Issues and Challenges in Irrigation

The major issues and challenges in irrigation sector in India are as follows.

  • Rainfall and Water availability in India has huge Regional Imbalance
  • We suffer from Sub-optimal utilization of created facilities
  • India’s Irrigation Efficiency is very poor
  • We have a faulty Groundwater Policy
  • Competing demand for water is increasing rapidly
  • Overexploitation of surface water leading to drainage problems
  • Water Resources Face challenges from Climate Change

Each of these issues are given brief background here:

Rainfall and Water availability in India has huge Regional Imbalance

There is a huge temporal and spatial variation in rainfall and water availability in the country. While average annual rainfall is 1170mm, some parts of north east get around 10000 mm per year, while parts of western Rajasthan get only 100 mm. The below graphics shows that that around 68% of total net sown area fall under either lower or low rainfall.

Similarly, the basin wise availability of water is also quite varied—the Ganga- Brahmaputra river basin contributes more than 50 per cent of the total annual water availability, and the Southern and Western basins contribute about 15 per cent each.

We suffer from Sub-optimal utilization of created facilities

Despite of so many decades passed, the efforts to tap the irrigation potential, the gap between the potential tapped and the potential possible is not only large, but widening. The major causes for these gaps are poor maintenance of the canal system, lack of participatory management, changing land use pattern, deviation from the designated cropping pattern, soil degradation and delay in the development of the command area. Whereas the potential created for irrigation is 112 million ha, the gross irrigated area is merely 93 million ha—the gap of 19 million ha is staggering.

India’s Irrigation Efficiency is very poor

As per the Report of the Task Force on Irrigation (2009) constituted by the then Planning Commission, for a gross irrigated area of about 91 mha, the water use is 634 BCM, which gives a delta of 0.68 m per ha of gross irrigated area. The average annual rainfall is 1170 mm (1.17m). Taking 70 per cent of the rainfall as effective for crop consumptive use, the gross water use is about 1.45 m (4.8 feet) per ha of the gross irrigated area. This is very high compared to water use in irrigation systems in developed countries, such as the USA, where water allocation is about 90 cm. This overuse in the country reflects low irrigation efficiency, of about 25 per cent to 35 per cent in most irrigation systems, with efficiency of 40 per cent to 45 per cent in a few exceptional cases.

We have a faulty Groundwater Policy

Groundwater has rapidly emerged to occupy a dominant place in India’s agriculture and food security. It has become the main source of growth in irrigated area, and it now accounts for over 60 per cent of the irrigated area. About 70 per cent of the paddy and wheat production in the country is from irrigated areas. Heavy subsidies in electricity consumed for agriculture have tended to encourage wasteful use of energy and water.
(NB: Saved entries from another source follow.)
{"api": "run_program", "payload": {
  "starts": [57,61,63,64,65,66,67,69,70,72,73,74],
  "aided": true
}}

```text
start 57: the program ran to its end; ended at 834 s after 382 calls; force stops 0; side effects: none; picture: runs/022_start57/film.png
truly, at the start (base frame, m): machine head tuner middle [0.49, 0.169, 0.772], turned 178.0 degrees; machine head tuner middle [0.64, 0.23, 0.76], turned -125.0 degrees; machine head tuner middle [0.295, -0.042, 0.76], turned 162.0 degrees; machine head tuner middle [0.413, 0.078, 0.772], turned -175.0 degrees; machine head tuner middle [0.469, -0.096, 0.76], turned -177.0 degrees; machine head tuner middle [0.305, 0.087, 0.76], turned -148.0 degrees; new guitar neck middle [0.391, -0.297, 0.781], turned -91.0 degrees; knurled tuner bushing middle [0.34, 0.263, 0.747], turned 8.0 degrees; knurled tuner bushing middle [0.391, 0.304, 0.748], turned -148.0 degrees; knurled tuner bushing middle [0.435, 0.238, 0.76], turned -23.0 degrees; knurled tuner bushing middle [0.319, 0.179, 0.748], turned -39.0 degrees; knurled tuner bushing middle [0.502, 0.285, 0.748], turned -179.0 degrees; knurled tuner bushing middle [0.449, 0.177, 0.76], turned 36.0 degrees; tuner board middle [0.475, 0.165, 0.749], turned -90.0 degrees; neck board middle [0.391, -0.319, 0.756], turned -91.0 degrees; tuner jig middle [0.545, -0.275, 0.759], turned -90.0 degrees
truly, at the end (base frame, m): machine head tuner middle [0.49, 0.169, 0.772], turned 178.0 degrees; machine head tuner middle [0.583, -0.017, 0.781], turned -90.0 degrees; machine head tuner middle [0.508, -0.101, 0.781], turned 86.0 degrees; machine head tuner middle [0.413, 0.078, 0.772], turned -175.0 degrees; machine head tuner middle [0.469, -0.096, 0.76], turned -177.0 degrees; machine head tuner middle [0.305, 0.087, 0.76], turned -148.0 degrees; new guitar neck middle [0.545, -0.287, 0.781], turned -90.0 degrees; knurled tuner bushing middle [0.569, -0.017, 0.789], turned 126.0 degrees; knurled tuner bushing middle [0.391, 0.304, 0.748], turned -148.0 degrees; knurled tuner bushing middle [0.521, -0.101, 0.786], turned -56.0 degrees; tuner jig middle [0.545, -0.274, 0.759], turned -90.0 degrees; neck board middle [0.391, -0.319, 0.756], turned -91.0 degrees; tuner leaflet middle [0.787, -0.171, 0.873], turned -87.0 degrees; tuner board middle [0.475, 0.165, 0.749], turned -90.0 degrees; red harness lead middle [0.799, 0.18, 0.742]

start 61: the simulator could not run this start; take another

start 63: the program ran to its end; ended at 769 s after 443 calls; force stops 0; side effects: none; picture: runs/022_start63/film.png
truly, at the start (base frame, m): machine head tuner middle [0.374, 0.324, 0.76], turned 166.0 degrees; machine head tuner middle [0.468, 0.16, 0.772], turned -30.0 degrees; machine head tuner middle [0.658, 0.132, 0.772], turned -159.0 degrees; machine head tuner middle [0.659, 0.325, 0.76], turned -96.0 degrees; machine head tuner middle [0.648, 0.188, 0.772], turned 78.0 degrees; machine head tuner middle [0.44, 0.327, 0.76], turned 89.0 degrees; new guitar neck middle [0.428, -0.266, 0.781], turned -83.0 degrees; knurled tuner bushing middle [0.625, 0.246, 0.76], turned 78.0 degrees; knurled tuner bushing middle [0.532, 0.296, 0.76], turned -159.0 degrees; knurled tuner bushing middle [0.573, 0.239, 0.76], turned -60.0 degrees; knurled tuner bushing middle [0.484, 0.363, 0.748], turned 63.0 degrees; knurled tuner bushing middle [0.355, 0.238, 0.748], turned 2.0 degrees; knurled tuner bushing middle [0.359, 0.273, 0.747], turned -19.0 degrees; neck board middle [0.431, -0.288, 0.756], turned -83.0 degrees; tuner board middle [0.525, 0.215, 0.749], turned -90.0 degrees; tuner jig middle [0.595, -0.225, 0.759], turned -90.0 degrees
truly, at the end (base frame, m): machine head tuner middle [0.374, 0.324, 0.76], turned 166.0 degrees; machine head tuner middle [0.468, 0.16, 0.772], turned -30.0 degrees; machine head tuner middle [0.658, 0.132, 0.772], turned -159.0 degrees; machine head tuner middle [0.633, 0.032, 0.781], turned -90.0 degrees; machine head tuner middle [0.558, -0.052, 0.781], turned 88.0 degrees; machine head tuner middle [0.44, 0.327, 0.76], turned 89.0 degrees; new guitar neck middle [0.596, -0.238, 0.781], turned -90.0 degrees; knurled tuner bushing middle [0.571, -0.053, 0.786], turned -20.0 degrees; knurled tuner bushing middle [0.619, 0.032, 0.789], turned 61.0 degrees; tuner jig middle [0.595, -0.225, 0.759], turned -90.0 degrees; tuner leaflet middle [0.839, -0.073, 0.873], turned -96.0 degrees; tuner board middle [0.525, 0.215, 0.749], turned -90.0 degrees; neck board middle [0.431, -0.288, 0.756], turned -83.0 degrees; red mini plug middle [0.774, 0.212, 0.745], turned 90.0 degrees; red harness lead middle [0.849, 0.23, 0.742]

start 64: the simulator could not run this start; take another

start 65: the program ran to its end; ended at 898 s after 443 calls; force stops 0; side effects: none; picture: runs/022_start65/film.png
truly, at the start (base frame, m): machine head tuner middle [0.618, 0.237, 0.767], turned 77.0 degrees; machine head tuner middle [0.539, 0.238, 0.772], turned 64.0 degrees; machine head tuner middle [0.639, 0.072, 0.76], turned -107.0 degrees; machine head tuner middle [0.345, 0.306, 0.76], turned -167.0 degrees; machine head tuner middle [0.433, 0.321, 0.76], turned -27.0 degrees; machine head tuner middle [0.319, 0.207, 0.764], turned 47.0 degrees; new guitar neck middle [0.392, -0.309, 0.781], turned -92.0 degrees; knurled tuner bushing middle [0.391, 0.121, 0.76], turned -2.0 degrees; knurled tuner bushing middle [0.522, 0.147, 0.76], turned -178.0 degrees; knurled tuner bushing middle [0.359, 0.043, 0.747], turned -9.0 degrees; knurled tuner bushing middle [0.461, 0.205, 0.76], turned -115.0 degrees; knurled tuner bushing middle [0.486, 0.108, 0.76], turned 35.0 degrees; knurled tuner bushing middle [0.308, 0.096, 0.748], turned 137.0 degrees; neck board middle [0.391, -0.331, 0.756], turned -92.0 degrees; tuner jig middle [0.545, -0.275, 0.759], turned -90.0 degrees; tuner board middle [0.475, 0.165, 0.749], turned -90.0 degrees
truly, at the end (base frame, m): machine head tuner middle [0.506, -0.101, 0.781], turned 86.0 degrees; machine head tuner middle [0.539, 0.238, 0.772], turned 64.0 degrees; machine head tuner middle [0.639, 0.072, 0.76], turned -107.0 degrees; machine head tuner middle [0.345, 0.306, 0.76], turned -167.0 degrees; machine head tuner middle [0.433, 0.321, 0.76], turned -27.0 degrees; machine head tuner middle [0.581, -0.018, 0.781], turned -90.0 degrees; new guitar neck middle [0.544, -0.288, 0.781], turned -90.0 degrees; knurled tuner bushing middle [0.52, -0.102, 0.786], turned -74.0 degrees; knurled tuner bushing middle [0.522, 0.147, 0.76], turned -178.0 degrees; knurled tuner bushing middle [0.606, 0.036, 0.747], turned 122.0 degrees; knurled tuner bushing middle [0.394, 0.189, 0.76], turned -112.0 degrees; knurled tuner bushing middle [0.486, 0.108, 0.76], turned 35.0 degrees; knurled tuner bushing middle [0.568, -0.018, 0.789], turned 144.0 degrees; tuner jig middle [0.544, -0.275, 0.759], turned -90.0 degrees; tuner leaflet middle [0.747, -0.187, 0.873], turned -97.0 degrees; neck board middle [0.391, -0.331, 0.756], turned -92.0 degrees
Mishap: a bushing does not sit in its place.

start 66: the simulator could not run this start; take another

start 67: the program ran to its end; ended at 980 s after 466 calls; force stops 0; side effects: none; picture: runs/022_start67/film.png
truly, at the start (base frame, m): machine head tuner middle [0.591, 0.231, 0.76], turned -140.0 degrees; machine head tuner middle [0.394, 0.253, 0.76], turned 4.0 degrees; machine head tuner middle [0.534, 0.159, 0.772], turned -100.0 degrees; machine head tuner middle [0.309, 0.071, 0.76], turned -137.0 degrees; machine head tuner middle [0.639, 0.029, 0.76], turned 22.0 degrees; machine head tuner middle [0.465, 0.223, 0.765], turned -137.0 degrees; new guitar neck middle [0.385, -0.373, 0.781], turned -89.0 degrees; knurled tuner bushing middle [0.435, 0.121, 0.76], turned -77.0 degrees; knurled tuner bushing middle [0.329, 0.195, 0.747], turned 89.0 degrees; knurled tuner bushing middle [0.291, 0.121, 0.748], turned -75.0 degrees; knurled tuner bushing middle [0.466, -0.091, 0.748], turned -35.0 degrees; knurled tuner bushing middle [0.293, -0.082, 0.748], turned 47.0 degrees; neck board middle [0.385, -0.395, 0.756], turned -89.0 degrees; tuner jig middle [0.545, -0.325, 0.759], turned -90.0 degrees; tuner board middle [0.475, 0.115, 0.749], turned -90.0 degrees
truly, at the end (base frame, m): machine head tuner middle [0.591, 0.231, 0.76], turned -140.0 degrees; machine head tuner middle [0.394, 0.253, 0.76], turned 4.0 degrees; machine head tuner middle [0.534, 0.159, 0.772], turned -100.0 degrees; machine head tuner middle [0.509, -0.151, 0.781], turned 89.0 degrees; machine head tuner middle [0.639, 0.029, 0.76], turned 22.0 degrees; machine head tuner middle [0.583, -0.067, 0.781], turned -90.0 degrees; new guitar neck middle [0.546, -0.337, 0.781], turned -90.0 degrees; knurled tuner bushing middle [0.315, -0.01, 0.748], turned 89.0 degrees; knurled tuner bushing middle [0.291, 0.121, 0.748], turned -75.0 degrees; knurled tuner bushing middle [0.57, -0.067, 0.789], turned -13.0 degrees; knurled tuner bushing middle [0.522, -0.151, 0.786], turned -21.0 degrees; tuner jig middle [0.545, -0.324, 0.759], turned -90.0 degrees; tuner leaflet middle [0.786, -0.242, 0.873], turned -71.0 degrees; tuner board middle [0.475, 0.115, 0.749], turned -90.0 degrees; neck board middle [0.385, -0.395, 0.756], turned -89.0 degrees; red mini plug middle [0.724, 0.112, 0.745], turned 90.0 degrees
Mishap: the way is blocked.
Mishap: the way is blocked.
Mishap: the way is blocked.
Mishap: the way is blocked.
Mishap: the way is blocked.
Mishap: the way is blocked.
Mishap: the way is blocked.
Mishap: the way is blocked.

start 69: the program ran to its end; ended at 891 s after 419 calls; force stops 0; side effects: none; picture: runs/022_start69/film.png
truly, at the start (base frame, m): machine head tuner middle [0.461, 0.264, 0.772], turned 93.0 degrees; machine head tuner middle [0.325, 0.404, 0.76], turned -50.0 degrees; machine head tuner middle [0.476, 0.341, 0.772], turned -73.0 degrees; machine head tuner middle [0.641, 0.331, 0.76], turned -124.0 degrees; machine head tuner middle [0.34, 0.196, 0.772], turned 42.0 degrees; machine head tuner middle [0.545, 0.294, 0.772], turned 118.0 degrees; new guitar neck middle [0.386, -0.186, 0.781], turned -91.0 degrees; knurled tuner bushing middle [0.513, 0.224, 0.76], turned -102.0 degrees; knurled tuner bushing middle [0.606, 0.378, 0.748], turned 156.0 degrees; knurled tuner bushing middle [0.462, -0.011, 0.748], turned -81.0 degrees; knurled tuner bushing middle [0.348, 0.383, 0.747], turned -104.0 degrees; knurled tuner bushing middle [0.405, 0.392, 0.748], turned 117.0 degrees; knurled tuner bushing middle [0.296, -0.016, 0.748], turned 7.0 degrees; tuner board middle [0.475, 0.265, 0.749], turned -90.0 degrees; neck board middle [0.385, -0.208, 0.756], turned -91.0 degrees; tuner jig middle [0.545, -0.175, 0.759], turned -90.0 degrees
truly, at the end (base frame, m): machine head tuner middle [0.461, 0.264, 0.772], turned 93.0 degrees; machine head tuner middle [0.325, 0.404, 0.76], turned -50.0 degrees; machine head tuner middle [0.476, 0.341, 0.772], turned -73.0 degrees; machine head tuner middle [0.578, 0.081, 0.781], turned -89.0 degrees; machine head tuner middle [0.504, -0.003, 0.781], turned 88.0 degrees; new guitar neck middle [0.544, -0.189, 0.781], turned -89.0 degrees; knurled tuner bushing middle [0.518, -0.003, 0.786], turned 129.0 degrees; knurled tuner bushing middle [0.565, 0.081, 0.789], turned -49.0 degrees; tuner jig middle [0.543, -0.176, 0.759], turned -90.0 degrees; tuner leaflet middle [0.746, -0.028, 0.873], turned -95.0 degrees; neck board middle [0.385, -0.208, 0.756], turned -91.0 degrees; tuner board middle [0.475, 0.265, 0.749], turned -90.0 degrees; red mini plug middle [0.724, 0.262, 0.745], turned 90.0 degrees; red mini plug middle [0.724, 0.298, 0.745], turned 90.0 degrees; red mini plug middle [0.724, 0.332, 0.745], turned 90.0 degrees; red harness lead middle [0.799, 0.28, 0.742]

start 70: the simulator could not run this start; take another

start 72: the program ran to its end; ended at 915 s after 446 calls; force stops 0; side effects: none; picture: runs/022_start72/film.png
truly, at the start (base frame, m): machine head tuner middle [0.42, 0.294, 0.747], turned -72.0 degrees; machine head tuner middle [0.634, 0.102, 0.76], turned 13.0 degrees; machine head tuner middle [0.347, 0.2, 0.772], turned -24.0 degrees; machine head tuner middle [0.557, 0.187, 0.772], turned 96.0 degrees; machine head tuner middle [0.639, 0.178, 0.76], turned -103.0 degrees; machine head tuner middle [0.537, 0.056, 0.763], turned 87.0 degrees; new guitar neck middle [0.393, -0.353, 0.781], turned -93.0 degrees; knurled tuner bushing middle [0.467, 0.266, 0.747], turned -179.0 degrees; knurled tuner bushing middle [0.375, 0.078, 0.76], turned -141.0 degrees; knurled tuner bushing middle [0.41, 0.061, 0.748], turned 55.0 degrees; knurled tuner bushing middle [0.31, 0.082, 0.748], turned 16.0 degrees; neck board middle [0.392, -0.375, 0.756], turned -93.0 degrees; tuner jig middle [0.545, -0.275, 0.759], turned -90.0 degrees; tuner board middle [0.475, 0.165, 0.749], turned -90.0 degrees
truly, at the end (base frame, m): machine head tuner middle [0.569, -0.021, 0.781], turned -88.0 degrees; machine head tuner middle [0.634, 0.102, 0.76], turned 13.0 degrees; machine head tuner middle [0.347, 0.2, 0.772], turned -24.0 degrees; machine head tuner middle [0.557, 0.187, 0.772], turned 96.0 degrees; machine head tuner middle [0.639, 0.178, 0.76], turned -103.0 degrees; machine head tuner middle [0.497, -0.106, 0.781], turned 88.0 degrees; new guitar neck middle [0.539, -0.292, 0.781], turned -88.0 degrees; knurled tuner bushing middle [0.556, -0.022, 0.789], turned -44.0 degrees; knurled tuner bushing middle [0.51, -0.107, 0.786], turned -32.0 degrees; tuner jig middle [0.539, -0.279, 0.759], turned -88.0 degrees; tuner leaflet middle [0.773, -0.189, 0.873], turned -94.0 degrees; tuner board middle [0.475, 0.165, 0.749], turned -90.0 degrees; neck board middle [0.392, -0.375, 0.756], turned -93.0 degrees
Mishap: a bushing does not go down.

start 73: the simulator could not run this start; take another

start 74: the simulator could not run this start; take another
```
This has also encouraged farmers to overdraw water from deep aquifers, causing substantial depletion of the water table and deterioration of water quality in many cases. There has been unprecedented crop diversification, due to unregulated groundwater development.

The preference for water-intensive crops like rice, sugarcane, banana, cotton, etc., is high in regions known only for groundwater availability. It is to be clearly understood that despite huge groundwater potential for agricultural growth, the country is heading towards an irrigation crisis.

Competing demand for water is increasing rapidly

The demand for water for various purposes is increasing due to population growth, urbanization and industrialization. Presently, the agriculture sector is using about 83 per cent of available water resources, but demand from other sectors may reduce availability for agricultural use to 68 per cent by 2050.

Overexploitation of surface water leading to drainage problems

Overuse of surface water leads to drainage problems, which in turn leads to Waterlogging in some areas. Waterlogging, however, is mostly associated with unlined or poorly maintained canal irrigation systems.

Water Resources Face challenges from Climate Change

Although a precise quantitative assessment of the impact of climate change on water resources is yet to be made, various reports indicate that climate change could result in further intensification of temporal and spatial variation in the availability of water and extreme events of flood and drought. Temperature drives the hydrologic cycle, and influences hydrological processes in a direct or indirect way.

A warmer climate may lead to intensification of the hydrological cycle, resulting in higher rates of evaporation and increase of liquid precipitation. What is more detrimental could be the phased changes in the hydrological cycle, affecting spatial and temporal distribution of runoff, soil moisture, groundwater reserves, etc. It may increase the frequency of floods and droughts. With the rise in sea levels, it can have a distinct effect on estuarine ecology, thereby affecting river behaviour in myriad ways, in addition to hydrological changes.

Altogether, it can have a signal influence, both hydrologically and ecologically, on river basins as a whole. Its impact is further compounded by surging population, increasing industrialization and associated demands on freshwater.